Anyway, there was one fellow who seemed to be pretty close with a machine gun and I could see the blast of the gun barrel. And I pulled my pistol out and shot at him and I heard him say, it sounded like ow but it was in German. But anyway, the guy on the machine gun hit me right up close put two bullets in this one [his arm]. I got that kind of wrapped up and tucked in there, but it was still just hanging, you know, blown.
We got down again and there was a thing, a bazooka [Panzerfaust], a gun they called. It was a one-man thing, put a tank out at very short range but they had the woods in the dark, they could walk right up on us and we couldn’t see them. Anyway, they fired this thing and they made that it was a bazooka, it hit me in the face, took this eye out and a few scars. And that was, I’m not done yet.
There was a, it was strange too. We didn’t know who was winning yet in this thing and the Germans was pretty hot and then someone come over to us. They said, you fellows are our prisoners. Well, I lost my gun, well not lost it but I couldn’t find it in the dark and nobody had anything, so we had to go. He [the German]took us over to a house, this was a woods, but it was not too far from woods. And there wasn’t a tree left, big heavy shells had knocked it off or something.

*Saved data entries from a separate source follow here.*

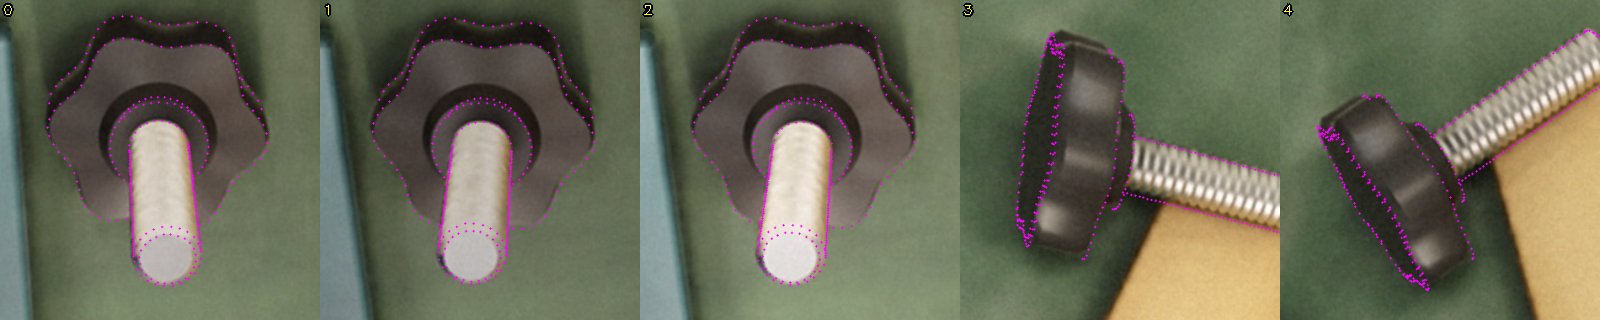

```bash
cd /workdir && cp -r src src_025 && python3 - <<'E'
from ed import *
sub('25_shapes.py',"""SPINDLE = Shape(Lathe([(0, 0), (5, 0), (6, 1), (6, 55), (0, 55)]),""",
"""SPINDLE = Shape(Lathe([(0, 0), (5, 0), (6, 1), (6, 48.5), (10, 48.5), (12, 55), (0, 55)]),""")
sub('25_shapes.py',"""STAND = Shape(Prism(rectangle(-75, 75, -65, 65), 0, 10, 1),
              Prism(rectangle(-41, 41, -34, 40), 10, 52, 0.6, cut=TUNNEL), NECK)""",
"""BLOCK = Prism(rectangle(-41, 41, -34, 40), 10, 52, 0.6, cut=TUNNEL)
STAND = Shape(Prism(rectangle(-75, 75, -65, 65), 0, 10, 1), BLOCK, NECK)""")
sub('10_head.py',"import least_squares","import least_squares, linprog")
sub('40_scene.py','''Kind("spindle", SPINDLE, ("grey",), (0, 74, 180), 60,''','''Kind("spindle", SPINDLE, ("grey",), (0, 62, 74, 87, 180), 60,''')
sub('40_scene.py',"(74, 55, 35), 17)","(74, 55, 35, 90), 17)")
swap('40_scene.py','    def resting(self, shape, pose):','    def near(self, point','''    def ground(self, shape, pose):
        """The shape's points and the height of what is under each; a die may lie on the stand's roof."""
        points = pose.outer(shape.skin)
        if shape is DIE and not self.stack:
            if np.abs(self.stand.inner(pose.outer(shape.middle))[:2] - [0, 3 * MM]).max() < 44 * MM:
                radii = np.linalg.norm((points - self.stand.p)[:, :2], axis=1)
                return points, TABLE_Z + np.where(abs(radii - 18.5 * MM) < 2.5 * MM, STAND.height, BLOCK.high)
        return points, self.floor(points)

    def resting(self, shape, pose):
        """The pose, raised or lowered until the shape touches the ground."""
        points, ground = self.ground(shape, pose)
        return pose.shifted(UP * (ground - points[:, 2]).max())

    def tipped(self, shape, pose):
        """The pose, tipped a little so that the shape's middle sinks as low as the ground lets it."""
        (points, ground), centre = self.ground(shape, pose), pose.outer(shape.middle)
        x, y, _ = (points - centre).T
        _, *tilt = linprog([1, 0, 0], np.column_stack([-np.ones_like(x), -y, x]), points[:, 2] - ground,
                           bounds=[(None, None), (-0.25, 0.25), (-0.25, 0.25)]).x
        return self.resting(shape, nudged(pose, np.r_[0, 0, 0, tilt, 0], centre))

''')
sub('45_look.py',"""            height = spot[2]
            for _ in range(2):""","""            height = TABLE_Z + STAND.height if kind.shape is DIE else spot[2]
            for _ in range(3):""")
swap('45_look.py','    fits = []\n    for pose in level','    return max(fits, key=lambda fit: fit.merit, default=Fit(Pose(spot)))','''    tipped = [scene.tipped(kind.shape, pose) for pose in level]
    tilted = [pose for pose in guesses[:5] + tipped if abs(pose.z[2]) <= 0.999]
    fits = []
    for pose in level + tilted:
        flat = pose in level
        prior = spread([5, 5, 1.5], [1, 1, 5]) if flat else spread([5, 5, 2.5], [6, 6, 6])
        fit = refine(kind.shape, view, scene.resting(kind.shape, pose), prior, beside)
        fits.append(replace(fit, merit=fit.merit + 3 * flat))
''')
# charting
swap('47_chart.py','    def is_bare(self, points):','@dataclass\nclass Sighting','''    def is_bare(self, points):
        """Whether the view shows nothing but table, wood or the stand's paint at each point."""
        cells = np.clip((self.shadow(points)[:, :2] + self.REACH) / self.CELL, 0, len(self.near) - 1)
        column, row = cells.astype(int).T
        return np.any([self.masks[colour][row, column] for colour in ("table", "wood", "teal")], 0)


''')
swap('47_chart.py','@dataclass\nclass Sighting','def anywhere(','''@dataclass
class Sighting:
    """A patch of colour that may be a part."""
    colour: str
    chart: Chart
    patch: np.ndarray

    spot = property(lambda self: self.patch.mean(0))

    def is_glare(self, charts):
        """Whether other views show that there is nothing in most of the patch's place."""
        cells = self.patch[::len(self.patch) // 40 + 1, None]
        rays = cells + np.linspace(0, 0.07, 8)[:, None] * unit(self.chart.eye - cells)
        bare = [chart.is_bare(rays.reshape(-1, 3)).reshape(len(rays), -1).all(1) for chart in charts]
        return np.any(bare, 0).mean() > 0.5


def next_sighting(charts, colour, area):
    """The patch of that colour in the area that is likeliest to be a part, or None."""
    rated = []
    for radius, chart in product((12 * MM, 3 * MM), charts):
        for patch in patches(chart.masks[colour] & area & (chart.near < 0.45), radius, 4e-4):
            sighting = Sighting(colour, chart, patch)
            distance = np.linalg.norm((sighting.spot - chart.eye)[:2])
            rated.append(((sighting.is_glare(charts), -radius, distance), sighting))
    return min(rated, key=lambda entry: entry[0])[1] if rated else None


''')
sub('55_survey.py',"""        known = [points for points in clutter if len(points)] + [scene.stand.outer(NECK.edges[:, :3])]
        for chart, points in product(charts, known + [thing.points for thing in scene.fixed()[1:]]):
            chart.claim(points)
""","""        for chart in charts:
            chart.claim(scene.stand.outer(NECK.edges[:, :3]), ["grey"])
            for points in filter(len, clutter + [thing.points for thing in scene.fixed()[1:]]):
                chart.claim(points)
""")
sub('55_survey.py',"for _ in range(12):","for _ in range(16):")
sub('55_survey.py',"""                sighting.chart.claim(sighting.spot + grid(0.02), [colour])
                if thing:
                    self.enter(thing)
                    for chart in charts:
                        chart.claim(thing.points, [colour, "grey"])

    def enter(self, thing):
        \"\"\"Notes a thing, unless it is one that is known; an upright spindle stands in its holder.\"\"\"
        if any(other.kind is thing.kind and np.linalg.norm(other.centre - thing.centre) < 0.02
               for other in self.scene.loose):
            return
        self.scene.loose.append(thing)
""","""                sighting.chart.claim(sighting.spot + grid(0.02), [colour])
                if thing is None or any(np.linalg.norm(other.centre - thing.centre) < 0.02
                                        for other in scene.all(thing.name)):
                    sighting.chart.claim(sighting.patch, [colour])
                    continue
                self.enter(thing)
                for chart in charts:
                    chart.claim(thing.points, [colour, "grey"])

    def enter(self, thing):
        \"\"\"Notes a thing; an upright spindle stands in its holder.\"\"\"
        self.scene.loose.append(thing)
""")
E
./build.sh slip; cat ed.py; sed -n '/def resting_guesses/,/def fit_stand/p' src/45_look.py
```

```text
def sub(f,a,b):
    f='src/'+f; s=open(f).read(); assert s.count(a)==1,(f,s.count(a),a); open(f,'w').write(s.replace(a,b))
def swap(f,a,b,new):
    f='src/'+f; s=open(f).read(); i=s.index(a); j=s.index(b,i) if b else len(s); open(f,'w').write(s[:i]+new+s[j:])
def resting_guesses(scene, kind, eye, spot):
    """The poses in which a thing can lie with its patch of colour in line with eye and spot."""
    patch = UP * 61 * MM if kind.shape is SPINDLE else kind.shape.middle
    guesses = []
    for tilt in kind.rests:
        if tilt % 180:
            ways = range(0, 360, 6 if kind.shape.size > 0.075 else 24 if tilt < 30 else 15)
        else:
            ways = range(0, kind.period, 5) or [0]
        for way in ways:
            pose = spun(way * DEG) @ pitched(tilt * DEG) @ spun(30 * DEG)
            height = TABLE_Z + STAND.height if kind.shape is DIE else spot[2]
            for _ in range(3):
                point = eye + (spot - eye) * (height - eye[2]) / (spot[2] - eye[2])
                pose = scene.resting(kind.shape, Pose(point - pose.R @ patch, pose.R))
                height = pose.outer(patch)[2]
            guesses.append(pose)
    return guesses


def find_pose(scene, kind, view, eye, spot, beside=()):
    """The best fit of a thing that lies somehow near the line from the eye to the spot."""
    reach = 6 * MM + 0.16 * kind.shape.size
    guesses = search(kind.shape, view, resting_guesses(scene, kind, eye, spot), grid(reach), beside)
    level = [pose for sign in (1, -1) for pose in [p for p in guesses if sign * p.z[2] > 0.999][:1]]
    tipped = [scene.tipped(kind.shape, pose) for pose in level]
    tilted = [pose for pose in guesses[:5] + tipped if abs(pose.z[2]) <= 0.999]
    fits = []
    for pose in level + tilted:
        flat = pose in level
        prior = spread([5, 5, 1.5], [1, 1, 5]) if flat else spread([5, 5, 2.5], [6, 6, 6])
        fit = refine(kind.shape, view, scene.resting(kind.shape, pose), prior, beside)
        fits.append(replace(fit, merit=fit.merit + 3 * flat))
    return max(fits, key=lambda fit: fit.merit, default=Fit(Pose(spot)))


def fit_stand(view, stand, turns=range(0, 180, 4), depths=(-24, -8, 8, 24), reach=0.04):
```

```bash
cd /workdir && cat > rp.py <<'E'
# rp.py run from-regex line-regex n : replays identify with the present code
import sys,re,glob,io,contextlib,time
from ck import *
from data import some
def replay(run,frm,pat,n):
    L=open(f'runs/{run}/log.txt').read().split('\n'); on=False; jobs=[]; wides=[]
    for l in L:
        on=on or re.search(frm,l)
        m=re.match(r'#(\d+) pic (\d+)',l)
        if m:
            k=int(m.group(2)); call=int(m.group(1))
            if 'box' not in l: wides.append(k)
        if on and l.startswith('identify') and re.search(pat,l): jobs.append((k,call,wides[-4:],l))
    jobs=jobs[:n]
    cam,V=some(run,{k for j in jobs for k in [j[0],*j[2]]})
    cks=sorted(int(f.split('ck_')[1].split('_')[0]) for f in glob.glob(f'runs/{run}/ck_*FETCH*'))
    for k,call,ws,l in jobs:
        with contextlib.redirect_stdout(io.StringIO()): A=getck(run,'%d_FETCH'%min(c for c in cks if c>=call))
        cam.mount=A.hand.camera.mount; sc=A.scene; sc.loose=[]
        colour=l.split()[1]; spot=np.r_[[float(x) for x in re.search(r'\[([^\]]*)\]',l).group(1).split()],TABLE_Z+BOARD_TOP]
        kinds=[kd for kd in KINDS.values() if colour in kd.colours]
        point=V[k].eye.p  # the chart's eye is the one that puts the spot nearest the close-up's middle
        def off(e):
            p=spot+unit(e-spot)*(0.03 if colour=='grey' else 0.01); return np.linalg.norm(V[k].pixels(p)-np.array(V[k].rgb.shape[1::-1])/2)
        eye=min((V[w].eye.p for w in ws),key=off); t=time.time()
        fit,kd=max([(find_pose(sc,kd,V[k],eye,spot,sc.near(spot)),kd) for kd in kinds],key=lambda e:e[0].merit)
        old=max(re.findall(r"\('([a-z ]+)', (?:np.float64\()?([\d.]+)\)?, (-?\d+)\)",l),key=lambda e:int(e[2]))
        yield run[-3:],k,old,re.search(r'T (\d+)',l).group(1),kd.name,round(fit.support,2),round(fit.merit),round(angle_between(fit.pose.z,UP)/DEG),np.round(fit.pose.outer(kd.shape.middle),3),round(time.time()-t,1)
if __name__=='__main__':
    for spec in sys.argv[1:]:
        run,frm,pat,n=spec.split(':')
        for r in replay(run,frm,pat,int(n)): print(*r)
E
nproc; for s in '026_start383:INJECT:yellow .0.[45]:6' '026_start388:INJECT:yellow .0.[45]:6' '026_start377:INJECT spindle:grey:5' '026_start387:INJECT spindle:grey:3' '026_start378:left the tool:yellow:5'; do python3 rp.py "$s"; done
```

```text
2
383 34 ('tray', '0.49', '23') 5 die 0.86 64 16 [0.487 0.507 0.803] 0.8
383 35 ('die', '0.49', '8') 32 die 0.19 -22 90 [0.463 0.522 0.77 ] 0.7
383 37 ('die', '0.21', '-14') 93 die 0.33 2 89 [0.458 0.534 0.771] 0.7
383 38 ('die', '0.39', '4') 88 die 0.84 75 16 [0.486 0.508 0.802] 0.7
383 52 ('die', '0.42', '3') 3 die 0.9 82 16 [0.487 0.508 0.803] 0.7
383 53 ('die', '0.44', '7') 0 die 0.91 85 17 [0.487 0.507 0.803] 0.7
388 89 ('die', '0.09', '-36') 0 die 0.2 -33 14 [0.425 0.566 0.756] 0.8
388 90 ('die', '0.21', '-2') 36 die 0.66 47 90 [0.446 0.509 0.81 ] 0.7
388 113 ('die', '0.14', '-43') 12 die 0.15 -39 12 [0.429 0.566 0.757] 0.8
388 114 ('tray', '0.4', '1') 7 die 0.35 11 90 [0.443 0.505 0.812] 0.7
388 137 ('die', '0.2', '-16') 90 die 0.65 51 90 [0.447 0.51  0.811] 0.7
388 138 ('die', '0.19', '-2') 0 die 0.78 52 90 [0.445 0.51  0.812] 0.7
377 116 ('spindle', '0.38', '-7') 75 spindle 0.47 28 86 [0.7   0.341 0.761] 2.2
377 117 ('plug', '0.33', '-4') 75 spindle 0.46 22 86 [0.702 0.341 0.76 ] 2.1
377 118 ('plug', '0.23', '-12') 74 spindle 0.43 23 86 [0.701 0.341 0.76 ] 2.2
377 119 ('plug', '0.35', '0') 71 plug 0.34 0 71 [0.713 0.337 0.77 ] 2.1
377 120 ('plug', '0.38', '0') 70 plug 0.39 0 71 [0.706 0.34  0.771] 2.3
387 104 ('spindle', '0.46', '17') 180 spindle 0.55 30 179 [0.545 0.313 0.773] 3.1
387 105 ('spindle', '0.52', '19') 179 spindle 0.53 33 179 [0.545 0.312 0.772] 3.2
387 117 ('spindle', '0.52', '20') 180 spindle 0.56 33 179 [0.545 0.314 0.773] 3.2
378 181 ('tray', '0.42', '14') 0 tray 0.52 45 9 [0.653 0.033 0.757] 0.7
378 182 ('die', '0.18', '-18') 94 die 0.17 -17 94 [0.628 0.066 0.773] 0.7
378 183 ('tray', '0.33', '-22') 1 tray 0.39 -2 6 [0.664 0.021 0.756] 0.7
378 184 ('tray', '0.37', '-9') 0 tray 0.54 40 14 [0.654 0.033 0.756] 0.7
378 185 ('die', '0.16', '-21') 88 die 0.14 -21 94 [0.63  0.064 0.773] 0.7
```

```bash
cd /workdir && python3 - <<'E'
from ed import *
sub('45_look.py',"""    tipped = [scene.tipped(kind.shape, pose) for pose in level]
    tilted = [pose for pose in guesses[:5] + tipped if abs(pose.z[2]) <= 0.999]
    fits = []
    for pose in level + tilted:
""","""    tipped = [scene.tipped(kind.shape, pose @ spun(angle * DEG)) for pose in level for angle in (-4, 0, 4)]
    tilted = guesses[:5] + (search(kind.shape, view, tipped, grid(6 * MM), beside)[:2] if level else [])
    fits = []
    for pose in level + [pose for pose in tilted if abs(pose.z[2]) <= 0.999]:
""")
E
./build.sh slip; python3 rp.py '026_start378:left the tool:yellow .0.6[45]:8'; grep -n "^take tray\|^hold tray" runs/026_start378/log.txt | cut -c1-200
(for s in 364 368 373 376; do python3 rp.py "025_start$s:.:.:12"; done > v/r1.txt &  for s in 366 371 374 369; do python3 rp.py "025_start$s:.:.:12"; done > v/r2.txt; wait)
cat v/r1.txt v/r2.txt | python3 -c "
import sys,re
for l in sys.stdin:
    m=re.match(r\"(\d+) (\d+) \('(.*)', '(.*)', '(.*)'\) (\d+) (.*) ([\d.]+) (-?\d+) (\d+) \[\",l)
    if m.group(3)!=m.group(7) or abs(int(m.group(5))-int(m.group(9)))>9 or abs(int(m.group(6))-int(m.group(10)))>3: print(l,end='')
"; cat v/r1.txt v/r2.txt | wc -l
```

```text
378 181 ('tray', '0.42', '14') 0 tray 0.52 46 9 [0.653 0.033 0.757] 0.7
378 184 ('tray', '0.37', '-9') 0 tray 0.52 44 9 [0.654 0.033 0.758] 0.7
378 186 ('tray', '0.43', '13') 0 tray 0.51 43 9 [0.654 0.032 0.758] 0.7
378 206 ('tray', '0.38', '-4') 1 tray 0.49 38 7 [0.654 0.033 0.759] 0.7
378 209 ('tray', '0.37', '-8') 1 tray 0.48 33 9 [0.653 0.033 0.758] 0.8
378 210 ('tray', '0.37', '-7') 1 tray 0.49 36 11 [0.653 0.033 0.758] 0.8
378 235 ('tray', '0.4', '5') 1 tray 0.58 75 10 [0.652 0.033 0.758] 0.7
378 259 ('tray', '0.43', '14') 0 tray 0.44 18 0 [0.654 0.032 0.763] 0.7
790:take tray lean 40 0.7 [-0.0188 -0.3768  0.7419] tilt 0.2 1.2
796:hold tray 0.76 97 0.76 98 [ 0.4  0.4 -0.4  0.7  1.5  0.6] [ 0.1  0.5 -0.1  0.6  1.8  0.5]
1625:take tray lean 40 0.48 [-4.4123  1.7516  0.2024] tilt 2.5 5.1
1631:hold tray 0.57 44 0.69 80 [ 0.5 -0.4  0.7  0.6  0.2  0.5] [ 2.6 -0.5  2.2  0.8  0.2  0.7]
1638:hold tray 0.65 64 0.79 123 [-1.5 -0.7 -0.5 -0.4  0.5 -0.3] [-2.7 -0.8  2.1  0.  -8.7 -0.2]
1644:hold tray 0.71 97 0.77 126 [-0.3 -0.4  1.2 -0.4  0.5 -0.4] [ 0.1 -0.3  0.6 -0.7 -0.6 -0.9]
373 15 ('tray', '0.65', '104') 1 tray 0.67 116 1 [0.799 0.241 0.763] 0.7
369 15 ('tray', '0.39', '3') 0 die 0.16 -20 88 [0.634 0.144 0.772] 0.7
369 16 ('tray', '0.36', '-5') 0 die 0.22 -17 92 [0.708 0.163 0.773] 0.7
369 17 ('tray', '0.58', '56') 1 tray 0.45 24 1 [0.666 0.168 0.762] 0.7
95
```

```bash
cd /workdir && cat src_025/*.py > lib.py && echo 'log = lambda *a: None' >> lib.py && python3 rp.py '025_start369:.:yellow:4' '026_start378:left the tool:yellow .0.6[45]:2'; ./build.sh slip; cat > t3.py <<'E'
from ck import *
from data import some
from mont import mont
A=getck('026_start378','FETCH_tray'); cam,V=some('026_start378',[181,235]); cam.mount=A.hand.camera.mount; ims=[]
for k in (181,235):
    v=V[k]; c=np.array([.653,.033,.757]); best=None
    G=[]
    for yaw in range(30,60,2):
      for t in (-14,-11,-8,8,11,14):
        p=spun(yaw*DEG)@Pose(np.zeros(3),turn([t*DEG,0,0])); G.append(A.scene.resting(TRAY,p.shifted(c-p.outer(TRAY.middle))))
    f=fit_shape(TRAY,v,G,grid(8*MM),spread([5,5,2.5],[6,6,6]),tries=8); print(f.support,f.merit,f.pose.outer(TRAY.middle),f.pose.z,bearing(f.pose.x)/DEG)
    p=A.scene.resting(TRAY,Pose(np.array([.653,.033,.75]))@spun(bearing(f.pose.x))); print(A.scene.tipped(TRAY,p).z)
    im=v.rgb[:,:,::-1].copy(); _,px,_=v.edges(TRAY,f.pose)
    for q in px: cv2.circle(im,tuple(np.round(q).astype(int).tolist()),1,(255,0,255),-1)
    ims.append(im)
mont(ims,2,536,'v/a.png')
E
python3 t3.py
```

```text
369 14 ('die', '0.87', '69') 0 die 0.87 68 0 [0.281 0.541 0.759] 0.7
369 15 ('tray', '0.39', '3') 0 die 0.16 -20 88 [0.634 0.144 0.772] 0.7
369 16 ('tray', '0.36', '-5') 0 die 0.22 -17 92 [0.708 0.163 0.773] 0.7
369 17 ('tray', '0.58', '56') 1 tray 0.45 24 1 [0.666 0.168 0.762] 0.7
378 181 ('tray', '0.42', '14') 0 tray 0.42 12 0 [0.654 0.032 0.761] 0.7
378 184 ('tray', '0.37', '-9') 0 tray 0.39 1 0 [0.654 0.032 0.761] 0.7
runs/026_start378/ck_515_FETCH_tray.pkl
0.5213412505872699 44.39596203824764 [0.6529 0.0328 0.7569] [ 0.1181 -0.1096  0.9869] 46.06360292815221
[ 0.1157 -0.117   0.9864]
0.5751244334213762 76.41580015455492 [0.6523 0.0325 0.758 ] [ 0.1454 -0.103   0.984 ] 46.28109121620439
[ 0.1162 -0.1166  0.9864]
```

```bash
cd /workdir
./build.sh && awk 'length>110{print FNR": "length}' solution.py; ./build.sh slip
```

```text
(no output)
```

Took us in a house, it was vacated because the Germans had all left when we were coming on. And he said, well -we couldn’t have done anything anyway, we was all wounded,one fellow was dead or he died shortly after - and he said, you Canadians? And I said yes. And he could talk a little bit of English and he said, you shoot prisoners. And I said, no. They threw their arms all down on the floor and I think it was 13 altogether, gave up. And we stayed there until there was, they had rigs there for, going up to the front to get the wounded. See, they called back on a wireless set and they come up and with this tank, it was an old [likely a Kangaroo, a converted Armoured Personnel Carrier], ones that we trained with in Debert [a traning centre in Nova Scotia] in Canada. They took the turret out of it, the round part that turned and threw it away and made it open in the bottom. And picked up walking prisoners there. So we got into walking prisoner or walking patients [wounded] I’d guess you’d say.
We got back halfway and we got knocked out again by Germans in the woods. So we had to get out and walk. But we got there, some guy come along, picked us up with a Bren Gun Carrier, took us right into the … Then I went into our old doctor, the Halifax Rifles Regiment, our doctor, he went with some of the regiments too we’d never seen him. And I went in and this eye, I could hardly feel this one only just sometimes it was barking. And the old MO, that’s the medical officer, the doctor, who was in with the Halifax Rifles, I said, I know, I spoke to him. He said, who are you? And I told him. Oh my God, I know you, he said. And he had said, what can I do for you? And I said, well, I got one eye gone and, I said, I’ve got, I think my arm is broke. I knew it was broke but I just thought maybe. And he pulled it out and pulled it out of the thing and it just flopped like that. My God, you’re not, no, it’s not broke, he said. It broke right off.
Anyway, I got patched up. Stayed there for four or five days and I think they changed the, what do you call it, plaster cast they put on them? Cast, yeah. Twice. Take it apart and put the pieces, what was left there together. And I got in a an old plane, it was to carry troops back and forth. But I was the only one that was in it and they flew me to England. And it went over a couple of places where the Germans still had the anti-aircraft. And you could hear the things tinkling on the side of the …
So I was there for 5.5 months before I got home. And that was it.